Short Fiction Subscription Drive

Today's blog contribution comes from Douglas Cohen, the slushmaster for Realms of Fantasy. Please read it. Please take it to heart. I'll be subscribing to three short fiction magazines tonight. And I'll be reporting those subscriptions, as requested.

His post is angry in places, yes. Mr. Cohen is understandably frustrated, trying desperately to save a dying genre. And as of this moment, so am I. Without further ado, here's the post that started it all...

This is not a subscription drive for Realms of Fantasy. I repeat: THIS IS NOT A SUBSCRIPTION DRIVE FOR REALMS OF FANTASY.

This is what I'm calling a general subscription drive, specifically for the short story market in speculative literature.

Every year in Gardner Dozois' Year's Best Science Fiction collection, he does a market breakdown in the introduction. In this breakdown, he gives the details about the performances for the bigger magazines in the industry. Yesterday Mercurio D. Rivera was nice enough to email me what Gardner wrote for Realms of Fantasy:

Circulation figures for ROF lag a year behind the other magazines, but their 2005 figures show them registering a 13% loss in overall circulation from 2004, with subscriptions dropping from 17,191 to 16,547, and newstand sales dropping from 9,398 to 6,584 after two previous years in a row of newstand gains, sell-through increased from 20% to 29%. They published good stuff this year by Jay Lake and Ruth Nestvold, James Van Pelt, Richard Parks, Greg Van Eekhout, and others. Shawna McCarthy is the longtime editor.

Afterward Mercurio told me the other big mags did as bad or worse in their performance summaries.

Well. First, as always, congrats to the ROF authors who garnered these honorable mentions. But this aside, I got to thinking just how depressing the numbers for the short story market have become. It's been on a steady decline for some years, and it's only growing worse. Going by these numbers Realms of Fantasy took a nasty hit, and we're in better shape than most. I'm hopeful our upgraded website will draw more subscriptions when summary for 2006 comes out. That remains to be seen.

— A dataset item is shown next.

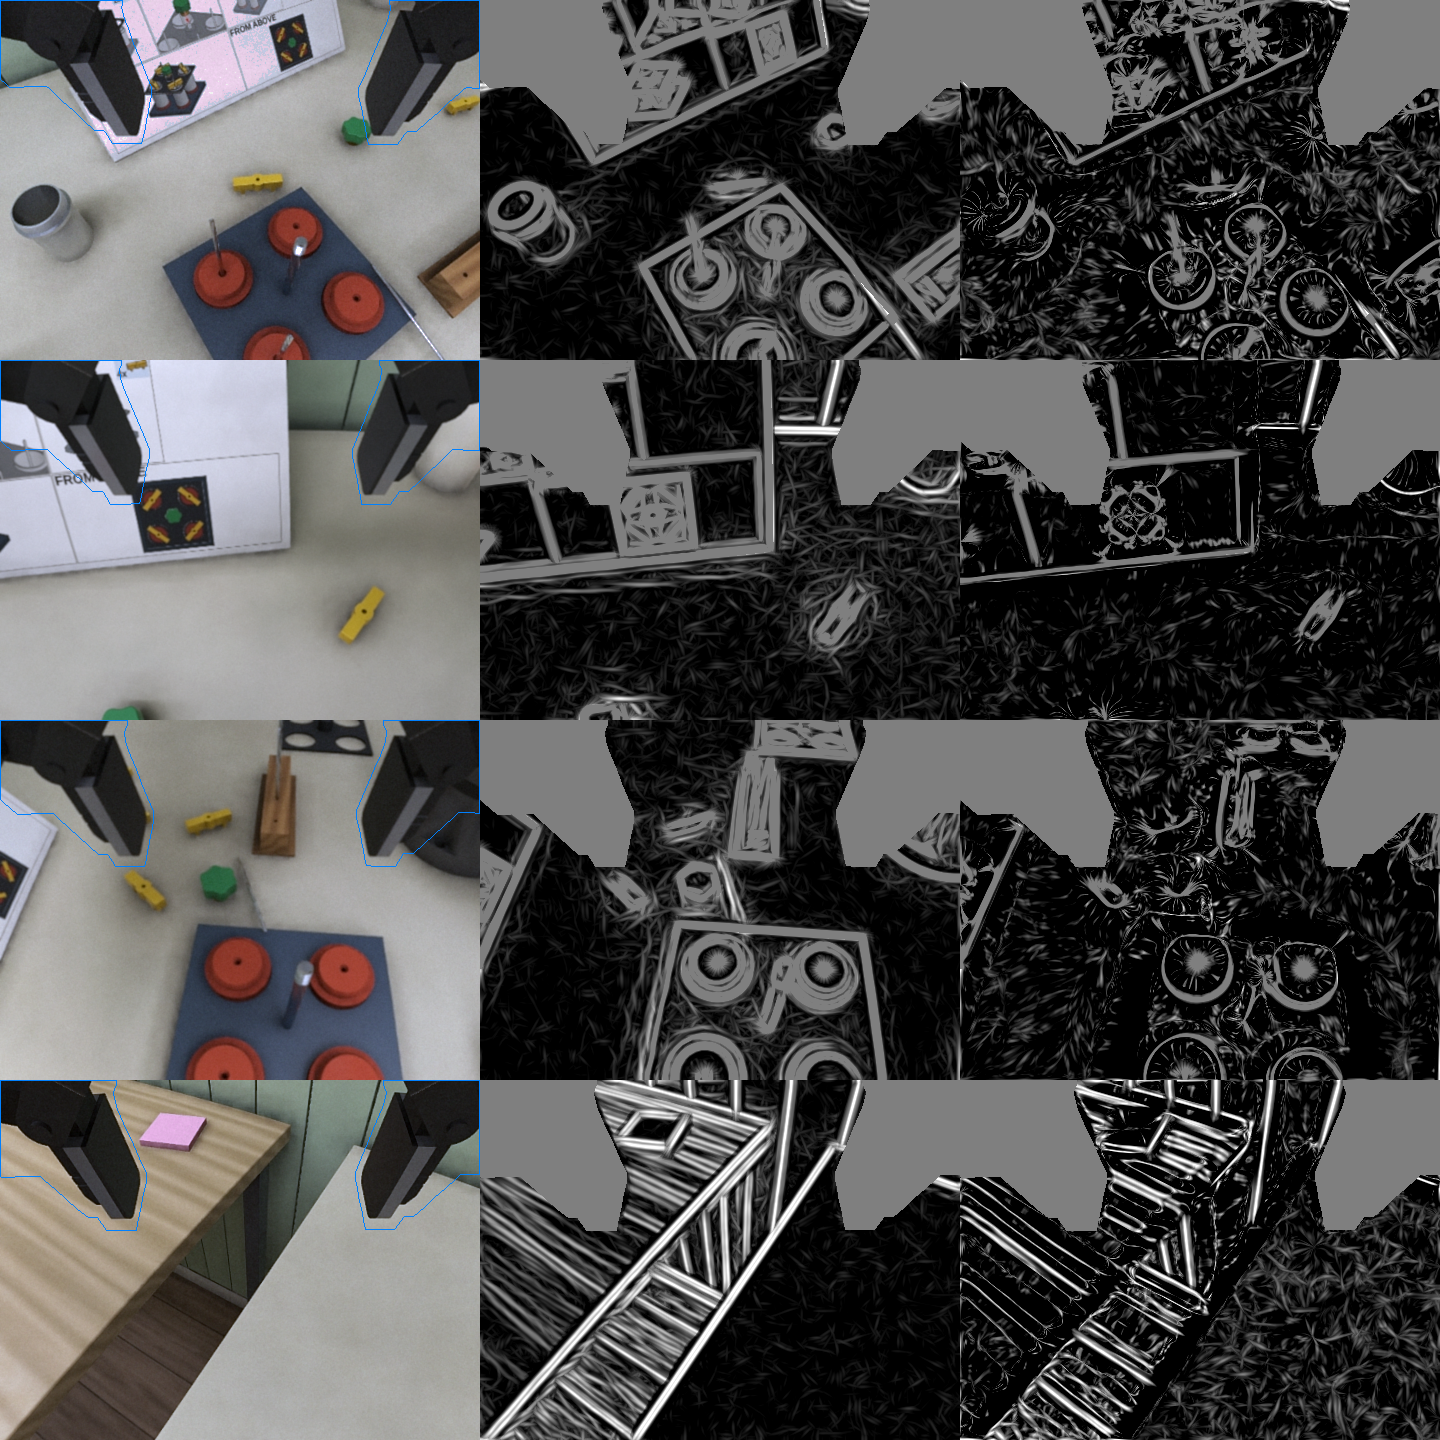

Either way, the short story market is dying. We always talk about it, but very few people seem to do anything about it. So it got me to thinking about what I could do. I'm a novel boy at heart, but since coming to Realms of Fantasy I've grown to love the short fiction market. I want to see it go on. But if we keep going as we are, if people keep treating this market like America treats oil, it will dry up. Permanently. Yes, there are online venues and I'm all for them. Anything that promotes the genre is great. But at the moment these venues are fighting to create viable business models. Their ultimate success remains to be seen.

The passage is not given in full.